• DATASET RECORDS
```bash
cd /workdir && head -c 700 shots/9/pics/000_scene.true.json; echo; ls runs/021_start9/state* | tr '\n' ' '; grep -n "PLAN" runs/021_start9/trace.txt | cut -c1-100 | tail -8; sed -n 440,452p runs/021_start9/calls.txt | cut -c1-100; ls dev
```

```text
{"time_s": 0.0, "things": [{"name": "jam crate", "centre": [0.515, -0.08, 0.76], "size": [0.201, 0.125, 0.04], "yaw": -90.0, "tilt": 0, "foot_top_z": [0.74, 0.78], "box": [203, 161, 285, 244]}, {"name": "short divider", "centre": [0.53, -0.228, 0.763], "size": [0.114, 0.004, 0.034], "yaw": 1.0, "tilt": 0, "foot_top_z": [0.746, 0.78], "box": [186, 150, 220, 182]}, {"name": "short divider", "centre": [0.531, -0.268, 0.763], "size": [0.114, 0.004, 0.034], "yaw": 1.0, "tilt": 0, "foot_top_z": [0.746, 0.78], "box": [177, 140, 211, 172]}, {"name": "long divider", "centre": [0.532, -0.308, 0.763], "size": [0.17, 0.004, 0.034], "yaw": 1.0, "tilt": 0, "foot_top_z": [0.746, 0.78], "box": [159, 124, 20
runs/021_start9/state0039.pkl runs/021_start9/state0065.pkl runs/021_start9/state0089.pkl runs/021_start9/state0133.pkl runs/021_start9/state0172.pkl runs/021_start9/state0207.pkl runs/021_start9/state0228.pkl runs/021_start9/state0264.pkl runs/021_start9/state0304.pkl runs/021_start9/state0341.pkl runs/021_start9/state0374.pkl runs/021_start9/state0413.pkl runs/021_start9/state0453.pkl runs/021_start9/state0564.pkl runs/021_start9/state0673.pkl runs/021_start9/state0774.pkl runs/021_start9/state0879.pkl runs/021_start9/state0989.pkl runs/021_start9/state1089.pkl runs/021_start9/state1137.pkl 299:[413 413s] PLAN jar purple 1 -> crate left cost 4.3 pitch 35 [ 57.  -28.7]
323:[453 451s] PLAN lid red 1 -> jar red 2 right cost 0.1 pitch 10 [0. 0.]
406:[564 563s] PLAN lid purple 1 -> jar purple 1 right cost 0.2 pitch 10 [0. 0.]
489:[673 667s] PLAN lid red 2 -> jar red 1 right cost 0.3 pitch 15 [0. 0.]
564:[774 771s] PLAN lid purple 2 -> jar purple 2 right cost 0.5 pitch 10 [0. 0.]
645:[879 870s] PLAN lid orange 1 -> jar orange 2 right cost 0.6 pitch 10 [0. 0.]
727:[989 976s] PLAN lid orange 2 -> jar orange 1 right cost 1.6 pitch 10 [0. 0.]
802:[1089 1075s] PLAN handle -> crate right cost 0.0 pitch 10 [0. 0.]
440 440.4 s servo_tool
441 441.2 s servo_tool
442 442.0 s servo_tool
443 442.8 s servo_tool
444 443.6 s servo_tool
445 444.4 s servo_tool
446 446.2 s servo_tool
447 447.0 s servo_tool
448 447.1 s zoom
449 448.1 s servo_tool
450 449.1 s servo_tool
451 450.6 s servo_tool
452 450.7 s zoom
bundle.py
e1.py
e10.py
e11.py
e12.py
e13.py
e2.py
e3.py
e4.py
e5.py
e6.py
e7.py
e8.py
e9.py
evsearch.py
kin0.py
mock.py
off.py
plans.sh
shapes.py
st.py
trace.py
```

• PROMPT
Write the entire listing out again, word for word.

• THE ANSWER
```bash
cd /workdir && head -c 700 shots/9/pics/000_scene.true.json; echo; ls runs/021_start9/state* | tr '\n' ' '; grep -n "PLAN" runs/021_start9/trace.txt | cut -c1-100 | tail -8; sed -n 440,452p runs/021_start9/calls.txt | cut -c1-100; ls dev
```

```text
{"time_s": 0.0, "things": [{"name": "jam crate", "centre": [0.515, -0.08, 0.76], "size": [0.201, 0.125, 0.04], "yaw": -90.0, "tilt": 0, "foot_top_z": [0.74, 0.78], "box": [203, 161, 285, 244]}, {"name": "short divider", "centre": [0.53, -0.228, 0.763], "size": [0.114, 0.004, 0.034], "yaw": 1.0, "tilt": 0, "foot_top_z": [0.746, 0.78], "box": [186, 150, 220, 182]}, {"name": "short divider", "centre": [0.531, -0.268, 0.763], "size": [0.114, 0.004, 0.034], "yaw": 1.0, "tilt": 0, "foot_top_z": [0.746, 0.78], "box": [177, 140, 211, 172]}, {"name": "long divider", "centre": [0.532, -0.308, 0.763], "size": [0.17, 0.004, 0.034], "yaw": 1.0, "tilt": 0, "foot_top_z": [0.746, 0.78], "box": [159, 124, 20
runs/021_start9/state0039.pkl runs/021_start9/state0065.pkl runs/021_start9/state0089.pkl runs/021_start9/state0133.pkl runs/021_start9/state0172.pkl runs/021_start9/state0207.pkl runs/021_start9/state0228.pkl runs/021_start9/state0264.pkl runs/021_start9/state0304.pkl runs/021_start9/state0341.pkl runs/021_start9/state0374.pkl runs/021_start9/state0413.pkl runs/021_start9/state0453.pkl runs/021_start9/state0564.pkl runs/021_start9/state0673.pkl runs/021_start9/state0774.pkl runs/021_start9/state0879.pkl runs/021_start9/state0989.pkl runs/021_start9/state1089.pkl runs/021_start9/state1137.pkl 299:[413 413s] PLAN jar purple 1 -> crate left cost 4.3 pitch 35 [ 57.  -28.7]
323:[453 451s] PLAN lid red 1 -> jar red 2 right cost 0.1 pitch 10 [0. 0.]
406:[564 563s] PLAN lid purple 1 -> jar purple 1 right cost 0.2 pitch 10 [0. 0.]
489:[673 667s] PLAN lid red 2 -> jar red 1 right cost 0.3 pitch 15 [0. 0.]
564:[774 771s] PLAN lid purple 2 -> jar purple 2 right cost 0.5 pitch 10 [0. 0.]
645:[879 870s] PLAN lid orange 1 -> jar orange 2 right cost 0.6 pitch 10 [0. 0.]
727:[989 976s] PLAN lid orange 2 -> jar orange 1 right cost 1.6 pitch 10 [0. 0.]
802:[1089 1075s] PLAN handle -> crate right cost 0.0 pitch 10 [0. 0.]
440 440.4 s servo_tool
441 441.2 s servo_tool
442 442.0 s servo_tool
443 442.8 s servo_tool
444 443.6 s servo_tool
445 444.4 s servo_tool
446 446.2 s servo_tool
447 447.0 s servo_tool
448 447.1 s zoom
449 448.1 s servo_tool
450 449.1 s servo_tool
451 450.6 s servo_tool
452 450.7 s zoom
bundle.py
e1.py
e10.py
e11.py
e12.py
e13.py
e2.py
e3.py
e4.py
e5.py
e6.py
e7.py
e8.py
e9.py
evsearch.py
kin0.py
mock.py
off.py
plans.sh
shapes.py
st.py
trace.py
```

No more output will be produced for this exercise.